Les trente premiers kilomètres, donc, se passent avec facilité. Bien sûr, les jambes sont de plus en plus présentes, bien sûr l’effort rend le cœur plus rapide, le souffle un peu court mais, en toute franchise, ça va. Et je me dirais presque que celui-ci ne sera pas aussi difficile que les autres, si je n’avais quelques expériences bien présentes à l’esprit.
A Paris, la principale difficulté provient de la lassitude. Du paradoxal manque de spectaculaire qu’offrent le début et la fin du parcours.
Paris est une ville petite. Rien à voir avec Londres, Berlin ou New York. Rien à voir non plus avec ces beaux marathons de nature, de la baie du Mont Saint Michel ou des Alpes Maritimes. Et le tracé du marathon s’égare très, très longuement dans les zones arborées qui entourent Paris : les bois de Vincennes et Boulogne.
Ah, Vincennes, Boulogne… Leurs arbres ! Leurs lacs ! Leurs camionnettes !
En ce jour aux courses, le ménage est fait, toute trace d’activité illicite et vénale effacée. Les bois sont une promenade aseptisée laissant les touristes croire en la pureté de la ville-lumière.
La fin de ce marathon va se dérouler principalement dans le bois de Boulogne. A mon rythme, encore une heure dans le grand vert monotone, un parcours sans autre motivation que d’atteindre la marque obligatoire des 42,195 km.
Bravement, je m’y enfonce.
En ce début de fin de course, l’enthousiasme a laissé la place à l’obstination. Buté, je cours, malgré une hanche qui tape et l’aine qui commence à brûler. Ma démarche d’habitude peu élégante fait, là, franchement pitié, tout le haut de mon corps s’enroule pour caresser la douleur de l’intérieur et la rendre supportable.
Le bois de Boulogne me pèse.
Les derniers stands de ravitaillement me laissent froid, je n’ai ni soif, ni faim, j’ai envie de finir. Les allées sont longues, mes voisins sont enfermés dans leurs bulles, nous ramons.
Et voilà qu’un fumet familier me réveille. M’inspire tandis que je l’inspire. Une fraîcheur végétale et sauvage, un coup de fouet olfactif.
Des images inattendues m’affluent au cerveau.
La voix de mon grand-père. L’air heureux de me voir.
Les pas de ma grand-mère. Glissements de chaussons sur le parquet de la rue d’Alésia.
Depuis la cuisine, bruissement, chuintement puis sifflement de la bouilloire à bouchon musical. Légers claquements métalliques de boîtes ouvertes et refermées, de plateau composé.
Bruissement du premier jet.
Grâce à une ouïe surhumaine, ou une imagination débordante, j’entends un froissement de feuilles.
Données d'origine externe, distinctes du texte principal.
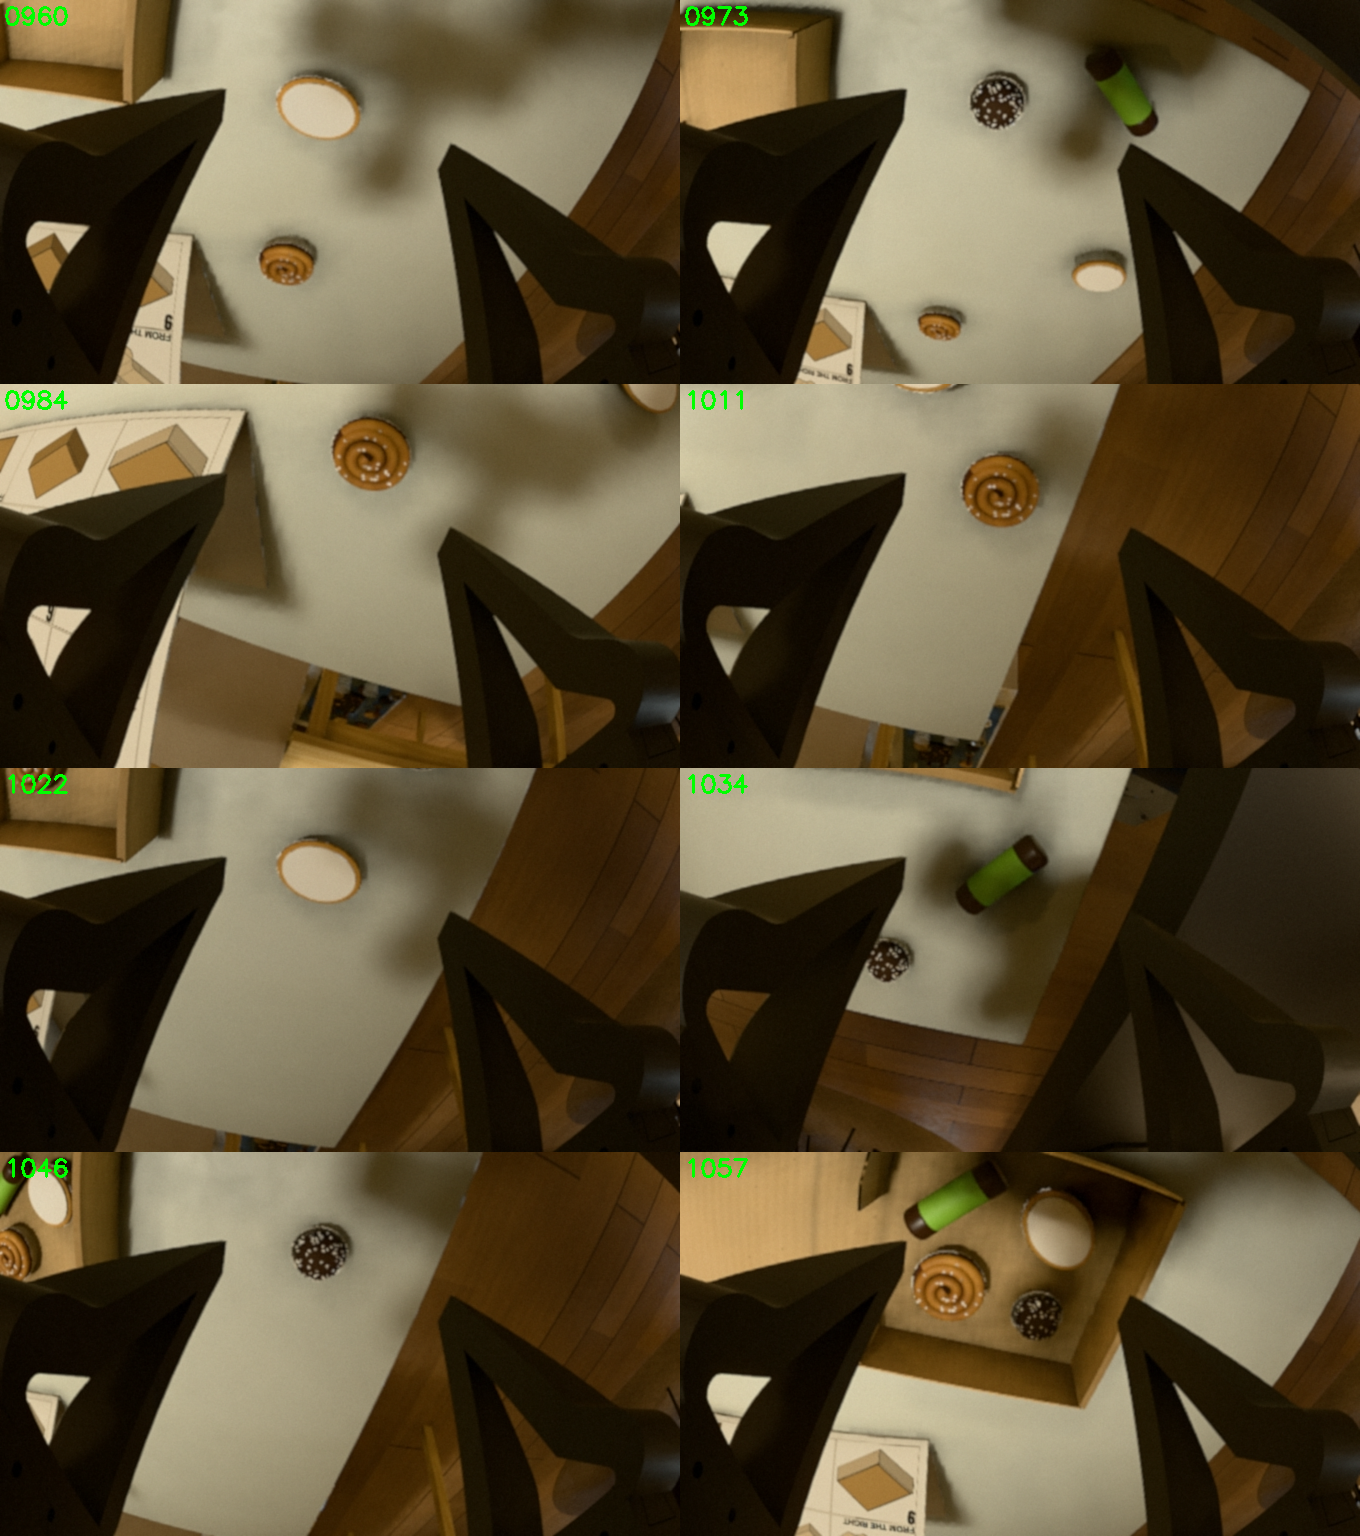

Le bruit de succion de la porte du frigo.
Les sons de l’enfance me donnent une énergie insoupçonnée au beau milieu de ce bois que je n’aime pas, sauf là, maintenant, tout de suite, devant ce stand abrité par un auvent, où une femme sert avec dextérité et compassion de petits verres de thé à la menthe.
Je m’arrête. Hagard. Émerveillé. Prend celui qu’elle me tend, le bois. M’éveille à ce goût amer, sucré et aérien. Avale.
Retends la main.
Grand sourire de Madame qui m’en offre un second.
Que je bois plus lentement cette fois, madeleine maghrébine qui m’irrigue le corps en passant par l’esprit. Jusqu’à mes pieds douloureux, jusqu’à ma hanche qui se détend. Mon épaule qui s’étire. Mon enthousiasme qui revit.
Après tout, que sont ces derniers kilomètres jusqu’à l’arrivée, comparés aux milliers de verres de thé bus dans la routine chaleureuse de dimanches matin où l’art de la conversation se contentait de vacuité, les échanges affectueux et complaisants agrémentés d’excitants légaux à des doses qui ne devraient pas l’être ? Derniers kilomètres à me remémorer le régulier bercement de ces thés sans cérémonie (et les croissants, mais ceci est une autre histoire), paroles et rires et plaisir confortables. Petits kilomètres qui finissent aisément jusqu’au retour sur l’avenue parisienne et son portique en baudruche colorée qui détonne dans l’austère et pluvieux Haussmannien.